Comparing deployment models highlights options.
To complicate things further, the maturity of technological and organizational solutions varies by deployment type and by application, vendor, and specific configuration.
Pursue a mixed-cloud strategy
Different workloads and data sets have vastly different stakes when it comes to data protection, depending on the nature of the application and which phase of the software life cycle it supports—for instance, development and test versus live production. The public cloud can be a good option for developing and testing software, since this usually does not involve sensitive data. Any workload that includes personally identifiable customer information will require careful consideration before it could be hosted in a public-cloud environment. Control of data access is also important in order to protect confidential business information and intellectual property. Essentially, any data that has business value or is covered by regulation needs appropriate management and protection (Exhibit 2).
Data must be managed and protected.
In addition, benefits from cloud migration can vary widely by workload. For example, consumer-commerce sites, where capacity demand spikes during major promotions or at certain times of the year, will benefit from taking advantage of the variable pricing available through highly scalable public clouds.
Sophisticated IT shops are developing tools to map workloads to cloud-based hosting options using criteria like mission criticality, sensitivity of data, migration complexity, and peak processing requirements. This will make it possible for IT staff to pursue a mixed-cloud strategy and drive workloads to the hosting options that best balance risk and economic value (Exhibit 3).
A mixed-cloud strategy will strike the best balance of technology benefits and risk management.
Implement a business-focused approach
Organizations that have mature risk-management functions—for example, large companies in heavily regulated industries such as banking—should establish a comprehensive risk-management approach for cloud computing that extends beyond technology solutions and the IT department. Design and implementation should cover the policies, skills, capabilities, and mind-sets required of the IT and risk-management organizations, as well as the operating units. The risk-management methodology should address several elements, including transparency, risk appetite and strategy, risk-enabled business processes and decisions, risk organization and governance, and risk culture (Exhibit 4).
A risk-management approach requires changes across several dimensions.
Transparency about the risks of breaches of confidential business information, intellectual property, and regulated information is essential to protecting sensitive data. Fortunately, centralized cloud platforms and expanded operational data available from these platforms allow managers to assess risks, discover breaches, design guidelines based on trade-offs between risk and value, and in many cases automate the enforcement of these guidelines.
To a large extent, the rules for the data that certain groups of employees are authorized to access and the data that must remain in the private cloud can be enforced by the cloud platform itself. Data on the company’s quarterly financial results, for instance, can be automatically blocked from leaving the secure environment of its private cloud until results have been officially released.

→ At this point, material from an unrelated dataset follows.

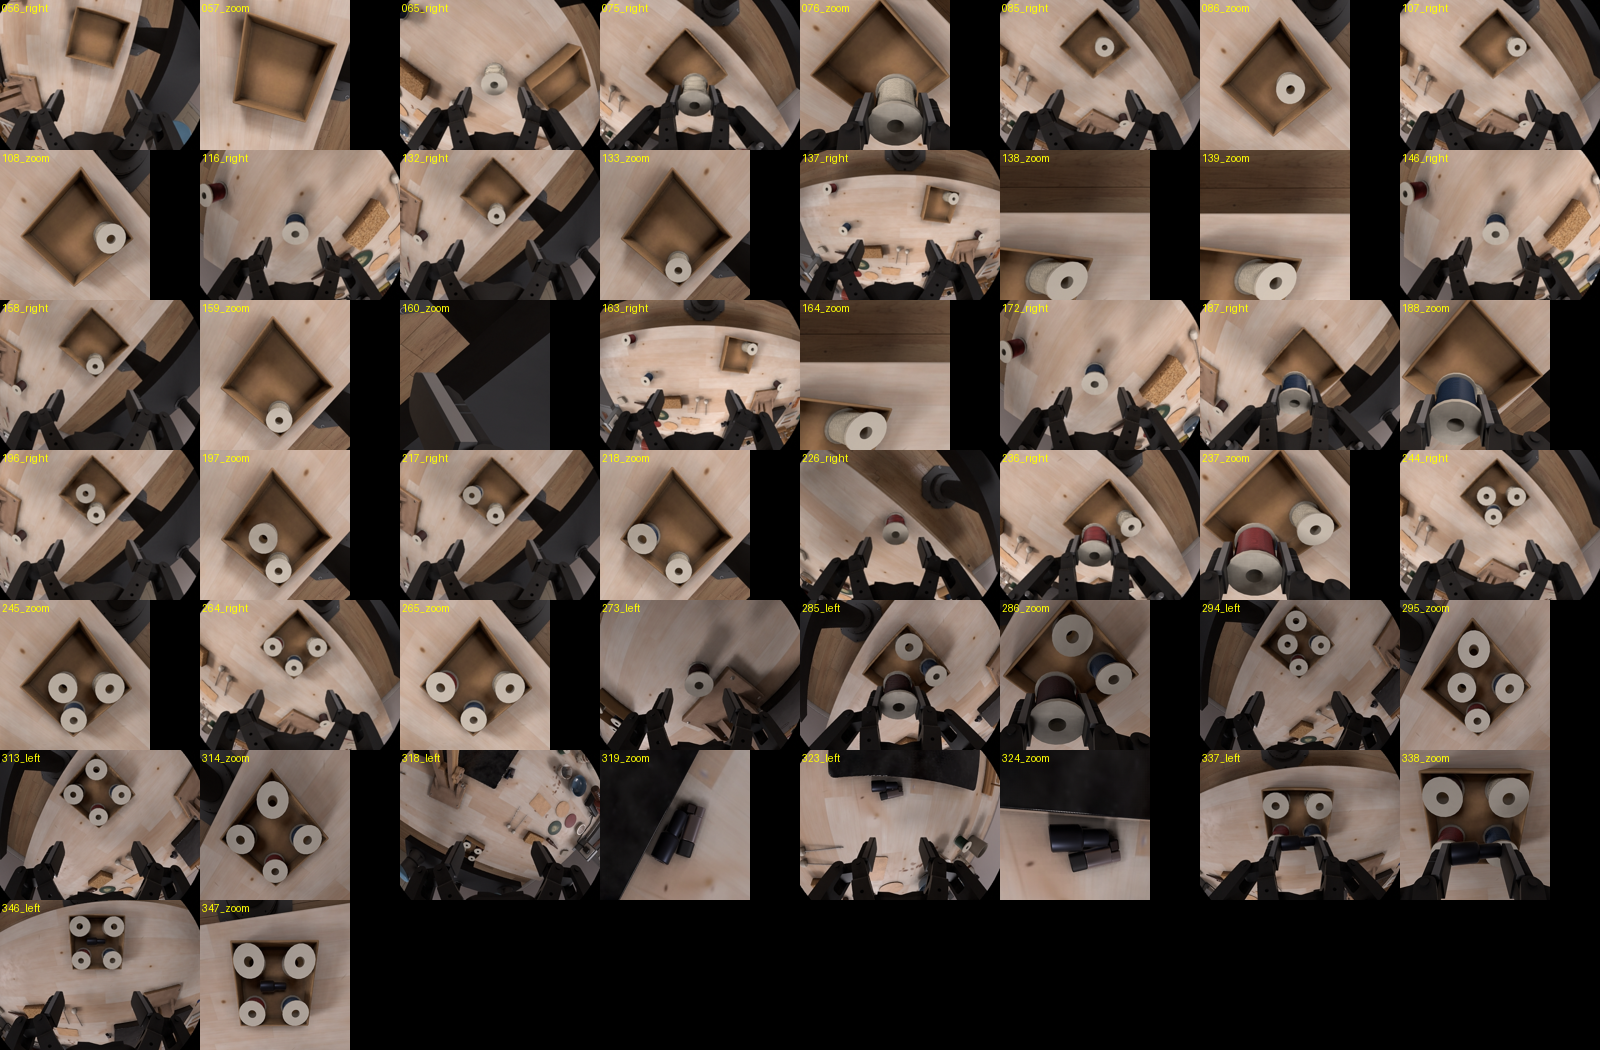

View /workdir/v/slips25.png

For organizations engaged in wholesale cloud migrations, roles and responsibilities will require significant changes—moving from specialized roles, such as server or network managers, to broader roles for integrated service managers. These service managers will be well positioned to steward business risks because their perspective is more comprehensive than that of specialized managers, for example, when making judgments on when to use private- or public-cloud resources.
Nonetheless, the democratized nature of cloud purchasing and usage constitutes risks that automated guidelines cannot fully address. The proliferation of wireless devices that can access cloud computing anytime and anywhere, for instance, extends the reach of the company’s information infrastructure, but by doing so, the information also becomes more vulnerable to breaches. Among the risks: lost or stolen devices with sensitive data stored on them. This means that the mind-sets and behaviors of line staff and managers can have great impact on cybersecurity. As a result, companies must drive risk awareness across the organization and provide risk orientation for new and lateral hires. Linking compliance to compensation through clear metrics reinforces the culture shift.
The cloud in its many forms is an exciting development for enterprise IT, but it also creates new types of challenges in protecting sensitive information assets. A business-focused risk-management approach enables large institutions to strike the right balance between protecting data and taking advantage of more efficient and flexible technology environments.